Nigeria will draw up a supplementary budget in March to cover the cost of COVID-19 vaccinations, for which no provision was made in the 2021 finance bill adopted in December, finance minister Zainab Ahmed said on Thursday.
The government has said it plans to inoculate 40% of Nigeria’s 200 million people this year and another 30% in 2022. The country, Africa’s most populous, has been hit by a second wave of infections in recent weeks.
“There will be a supplementary budget, the first one will be in March relating to the COVID-19 pandemic,” Ahmed told reporters, without giving any indication of its size.
Noting that the cost of buying and distributing vaccines was not included in the 13.6 trillion naira ($35.70 billion) 2021 budget, she said ministers were working with health authorities on a plan to be approved by the president and then lawmakers.

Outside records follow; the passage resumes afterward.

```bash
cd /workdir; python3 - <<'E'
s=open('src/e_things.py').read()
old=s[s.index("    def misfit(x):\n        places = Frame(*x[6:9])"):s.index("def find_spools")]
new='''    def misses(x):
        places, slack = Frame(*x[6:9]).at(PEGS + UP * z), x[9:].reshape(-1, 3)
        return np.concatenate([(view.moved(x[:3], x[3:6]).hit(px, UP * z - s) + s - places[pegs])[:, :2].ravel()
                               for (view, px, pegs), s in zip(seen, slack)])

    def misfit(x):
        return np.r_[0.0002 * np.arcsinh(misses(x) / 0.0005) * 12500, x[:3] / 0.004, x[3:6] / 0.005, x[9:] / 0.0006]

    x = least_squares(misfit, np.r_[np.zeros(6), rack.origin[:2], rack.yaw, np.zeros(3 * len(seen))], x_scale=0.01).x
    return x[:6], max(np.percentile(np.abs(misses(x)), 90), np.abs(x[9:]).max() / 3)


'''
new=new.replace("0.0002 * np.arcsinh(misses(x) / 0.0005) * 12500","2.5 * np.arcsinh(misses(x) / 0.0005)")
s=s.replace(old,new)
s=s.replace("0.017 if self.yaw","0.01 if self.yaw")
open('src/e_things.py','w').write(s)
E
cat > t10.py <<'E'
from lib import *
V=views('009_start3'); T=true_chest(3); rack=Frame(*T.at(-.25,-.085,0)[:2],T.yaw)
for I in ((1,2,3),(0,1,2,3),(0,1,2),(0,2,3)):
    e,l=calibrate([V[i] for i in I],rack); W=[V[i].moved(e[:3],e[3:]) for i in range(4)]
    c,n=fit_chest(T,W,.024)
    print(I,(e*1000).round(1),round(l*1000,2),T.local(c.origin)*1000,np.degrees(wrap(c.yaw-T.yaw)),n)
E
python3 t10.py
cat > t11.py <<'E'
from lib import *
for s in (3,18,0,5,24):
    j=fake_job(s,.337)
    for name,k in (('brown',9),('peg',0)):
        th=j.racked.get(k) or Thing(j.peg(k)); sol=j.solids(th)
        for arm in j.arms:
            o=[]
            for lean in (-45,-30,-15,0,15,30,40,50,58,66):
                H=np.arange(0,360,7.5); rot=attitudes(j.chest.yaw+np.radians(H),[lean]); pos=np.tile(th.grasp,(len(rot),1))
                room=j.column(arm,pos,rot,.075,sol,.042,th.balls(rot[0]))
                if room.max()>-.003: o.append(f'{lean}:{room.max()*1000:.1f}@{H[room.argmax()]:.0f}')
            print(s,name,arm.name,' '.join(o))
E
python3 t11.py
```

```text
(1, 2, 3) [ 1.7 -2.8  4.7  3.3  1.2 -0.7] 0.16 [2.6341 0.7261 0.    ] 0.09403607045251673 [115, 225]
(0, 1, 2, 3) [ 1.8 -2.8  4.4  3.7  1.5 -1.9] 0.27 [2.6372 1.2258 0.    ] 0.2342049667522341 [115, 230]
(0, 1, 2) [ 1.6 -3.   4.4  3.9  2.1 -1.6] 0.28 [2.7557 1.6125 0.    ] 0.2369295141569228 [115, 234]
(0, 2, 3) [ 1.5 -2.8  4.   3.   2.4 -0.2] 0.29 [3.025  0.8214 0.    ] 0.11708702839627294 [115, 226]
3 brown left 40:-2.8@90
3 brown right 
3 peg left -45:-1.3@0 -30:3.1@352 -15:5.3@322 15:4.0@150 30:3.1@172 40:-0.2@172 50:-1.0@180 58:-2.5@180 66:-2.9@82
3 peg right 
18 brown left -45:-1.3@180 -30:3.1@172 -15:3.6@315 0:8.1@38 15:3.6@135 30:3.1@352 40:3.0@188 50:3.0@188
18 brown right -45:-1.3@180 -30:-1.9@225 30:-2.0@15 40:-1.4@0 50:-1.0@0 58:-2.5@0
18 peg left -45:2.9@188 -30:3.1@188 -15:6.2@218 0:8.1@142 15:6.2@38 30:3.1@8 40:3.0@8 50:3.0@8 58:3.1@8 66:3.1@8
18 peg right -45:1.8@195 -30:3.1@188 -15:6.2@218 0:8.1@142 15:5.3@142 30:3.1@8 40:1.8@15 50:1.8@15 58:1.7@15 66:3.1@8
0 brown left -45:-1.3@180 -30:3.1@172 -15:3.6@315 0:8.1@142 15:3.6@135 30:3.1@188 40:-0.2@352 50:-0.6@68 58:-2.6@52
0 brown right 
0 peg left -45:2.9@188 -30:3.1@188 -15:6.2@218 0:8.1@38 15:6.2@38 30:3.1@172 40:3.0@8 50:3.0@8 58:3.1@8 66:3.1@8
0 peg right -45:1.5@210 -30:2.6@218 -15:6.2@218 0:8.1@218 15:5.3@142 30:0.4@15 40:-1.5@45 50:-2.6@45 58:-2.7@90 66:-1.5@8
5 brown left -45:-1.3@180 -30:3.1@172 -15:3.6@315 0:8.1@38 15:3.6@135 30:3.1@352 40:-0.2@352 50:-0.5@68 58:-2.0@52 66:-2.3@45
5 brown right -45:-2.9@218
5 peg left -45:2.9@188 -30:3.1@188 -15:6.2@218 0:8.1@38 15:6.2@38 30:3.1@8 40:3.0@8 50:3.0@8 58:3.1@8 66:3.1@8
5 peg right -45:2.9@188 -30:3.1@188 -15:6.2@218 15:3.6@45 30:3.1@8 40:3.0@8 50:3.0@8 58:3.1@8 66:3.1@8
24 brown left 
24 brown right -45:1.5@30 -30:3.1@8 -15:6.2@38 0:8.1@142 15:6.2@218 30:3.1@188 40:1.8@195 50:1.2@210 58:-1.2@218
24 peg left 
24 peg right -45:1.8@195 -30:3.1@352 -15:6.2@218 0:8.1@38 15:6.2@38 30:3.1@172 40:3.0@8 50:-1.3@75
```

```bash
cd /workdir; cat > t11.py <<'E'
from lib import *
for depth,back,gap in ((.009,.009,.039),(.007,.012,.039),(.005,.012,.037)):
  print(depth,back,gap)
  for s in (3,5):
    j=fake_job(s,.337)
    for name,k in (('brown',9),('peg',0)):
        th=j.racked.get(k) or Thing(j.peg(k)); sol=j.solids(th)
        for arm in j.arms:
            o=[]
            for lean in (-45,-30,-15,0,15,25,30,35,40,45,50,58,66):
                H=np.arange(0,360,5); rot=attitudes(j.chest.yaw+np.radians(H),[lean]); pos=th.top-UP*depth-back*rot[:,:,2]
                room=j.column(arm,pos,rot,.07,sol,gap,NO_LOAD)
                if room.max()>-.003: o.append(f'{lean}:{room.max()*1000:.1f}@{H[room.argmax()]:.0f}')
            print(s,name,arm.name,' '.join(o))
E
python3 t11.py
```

“We are already releasing money to the health authority to start operation in the first batch of vaccines that is going to arrive the country in one week,” Ahmed said after meeting President Muhammadu Buhari.
She also said Nigeria has yet to conclude a $1.5 billion loan agreement with the World Bank because of disagreements on exchange rate reforms.
The World Bank has said Nigeria needs to strengthen reforms to its naira currency before it can approve the loan.
Ahmed said she felt Nigeria had met the World Bank’s requirements but that it had asked for the gap in the naira’s exchange rate on the over-the-counter spot market and on the black market to be narrowed.
The finance minister also told reporters Nigeria had received a $600 million loan from the Africa Development Bank.